Here's the text of a 'Records-to-Die-For' ('R2D4') review in Stereophile, and a response by a reader

David Sokol in Stereophile, February 2001

Procol Harum, Home : A&M SP 4261 (LP). 1970. Chris Thomas, prod.; Jeff Jarratt, eng. 39:02

Procol Harum will forever be remembered for A Whiter Shade of Pale, its cryptic, dual-keyboard smash from the Summer of Love. But it is the band's fourth LP, released three years later, that stands not only as Procol's masterpiece but also as the definitive progressive-rock album. Preoccupied with nightmares, graveyards, and death (quite appropriate for an R2D4, no?), Keith Reid's lyrics are surreal and gothic, though often overshadowed by Gary Brooker's and Robin Trower's disarmingly cheery or churchy melodies. In addition to the eerie songs – in The Dead Man's Dream, for instance, the singer relates a most delirious and spooky deathbed vision, only to wake up and die – there's also a classic slice of down-and-dirty rock (Whiskey Train), and some of the most tasteful and inventive rock drumming of all time, courtesy the late BJ Wilson. (Home is available as part of the band's three-disc 30th Anniversary Anthology, released in 1997 on Westside, and as a single disc with nine bonus tracks, released on Westside in 1999.

Other records featured in that month's R2D4 include Don Cherry, 1951 Bayreuth recording of Wagner's Götterdämmerung, a Walter Gieseking recital, Elgar, Thelonious Monk, Kim Richey, David Johansen ...

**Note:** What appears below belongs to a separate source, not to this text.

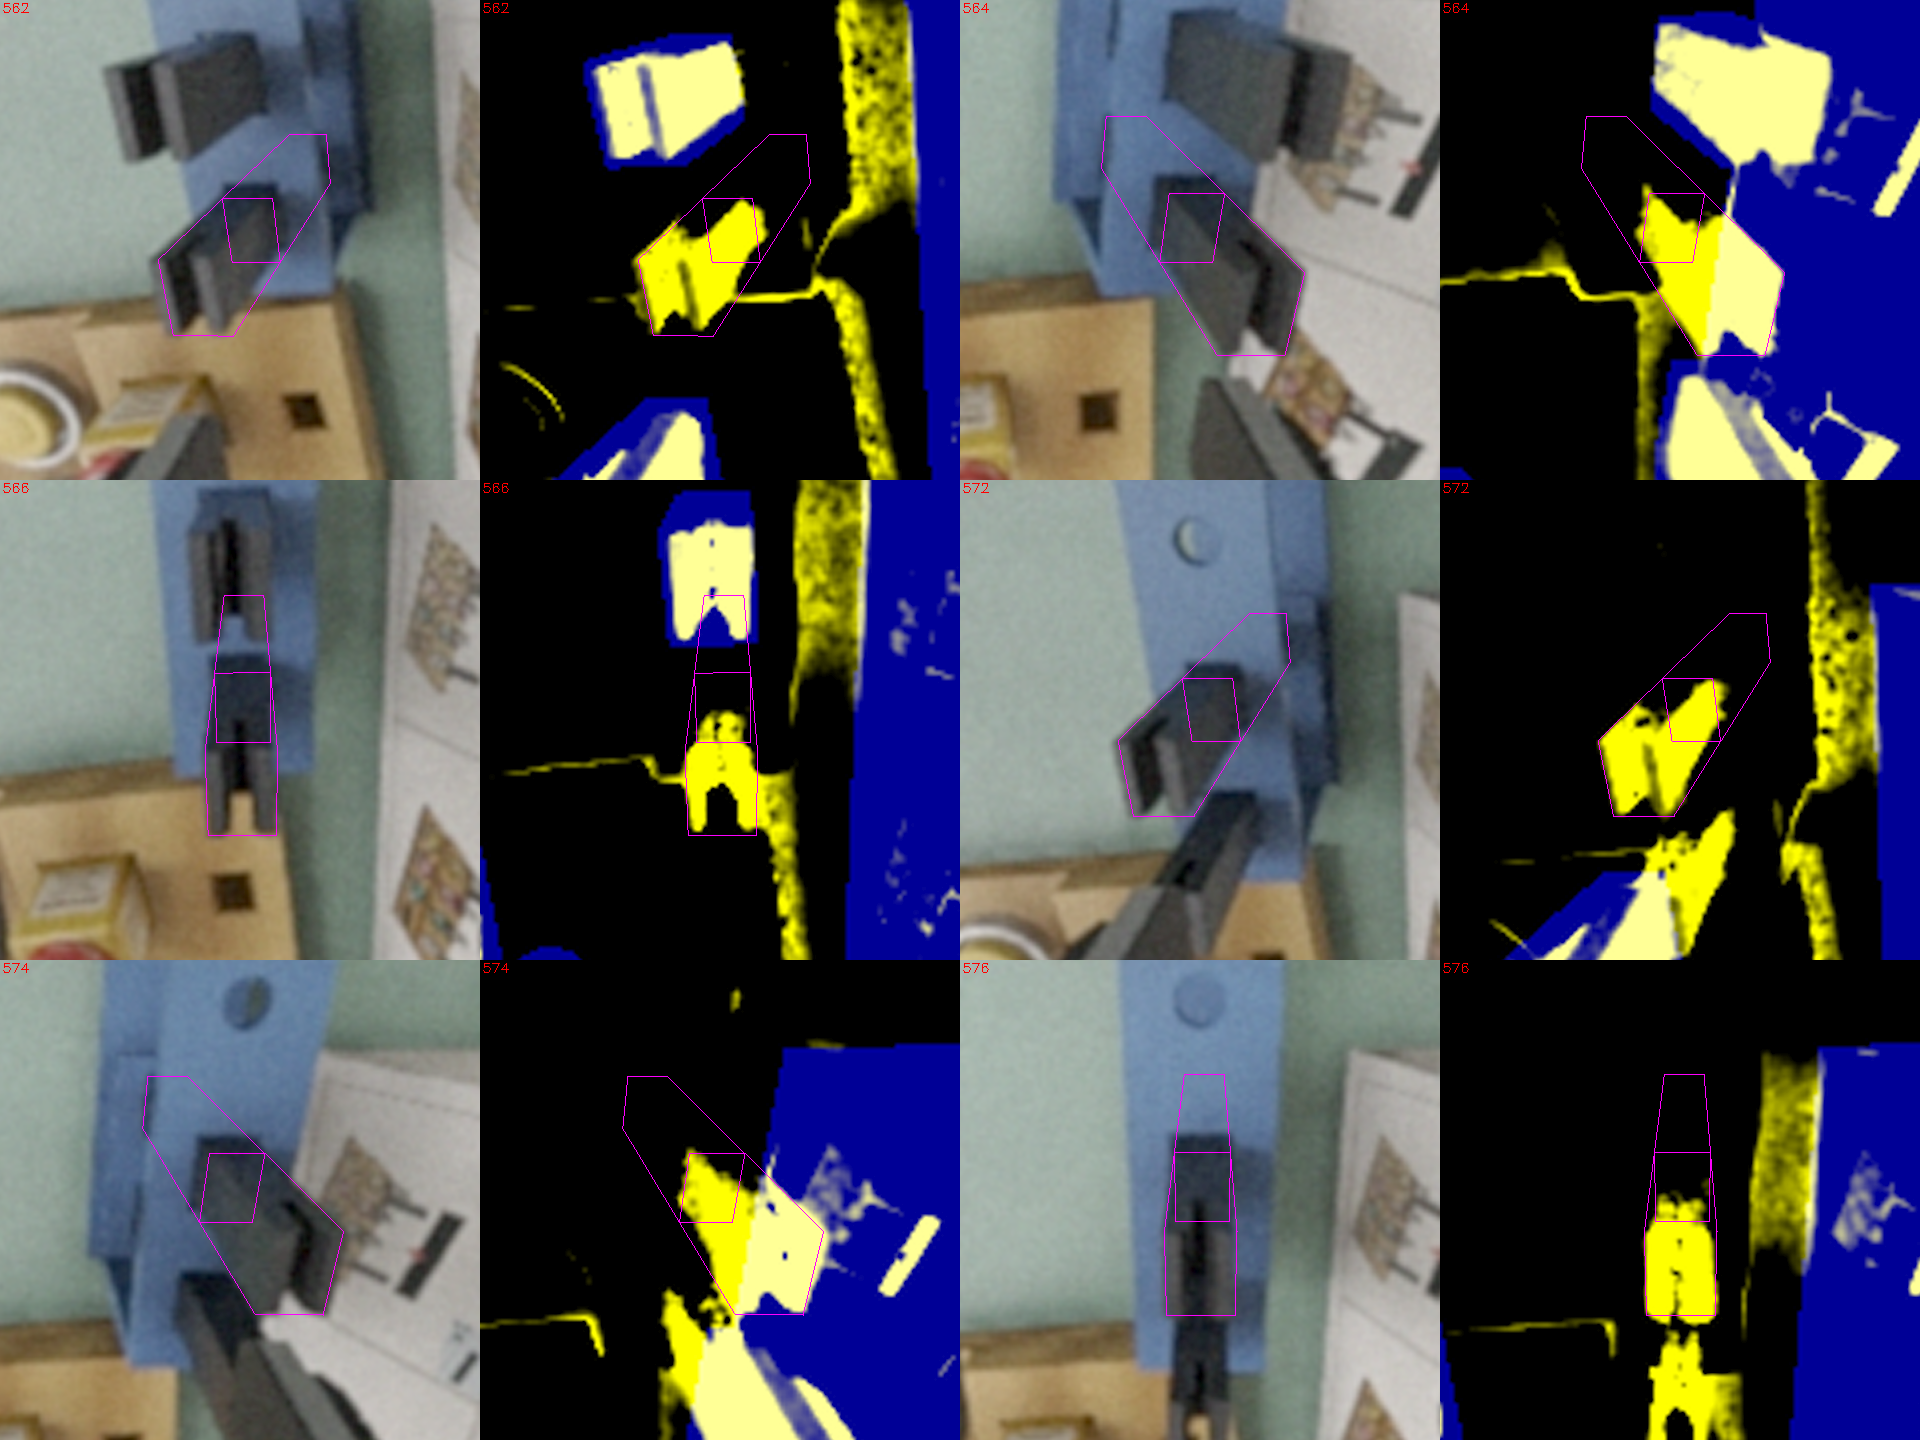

Richard D Diamond in Stereophile, April 2001

Best of all time?


I was about to write to you to complain about the scarcity of classical entries in February's 'Records To Die For' feature (98% of what I listen to is classical music, with the remaining 2% in various other genres). Then I came across the best "R2D4" entry in years, by David Sokol (p.89). I agree with David: in my opinion, the best rock recording of all time is Procol Harum's Home.

For those unfamiliar with this album, it should be listened to as a whole. It will rival some of the best symphonies for its emotional impact. Unplug the phones, turn off the lights, and hold on for the ride. You will be taken from a real high to the depths of hell and back again.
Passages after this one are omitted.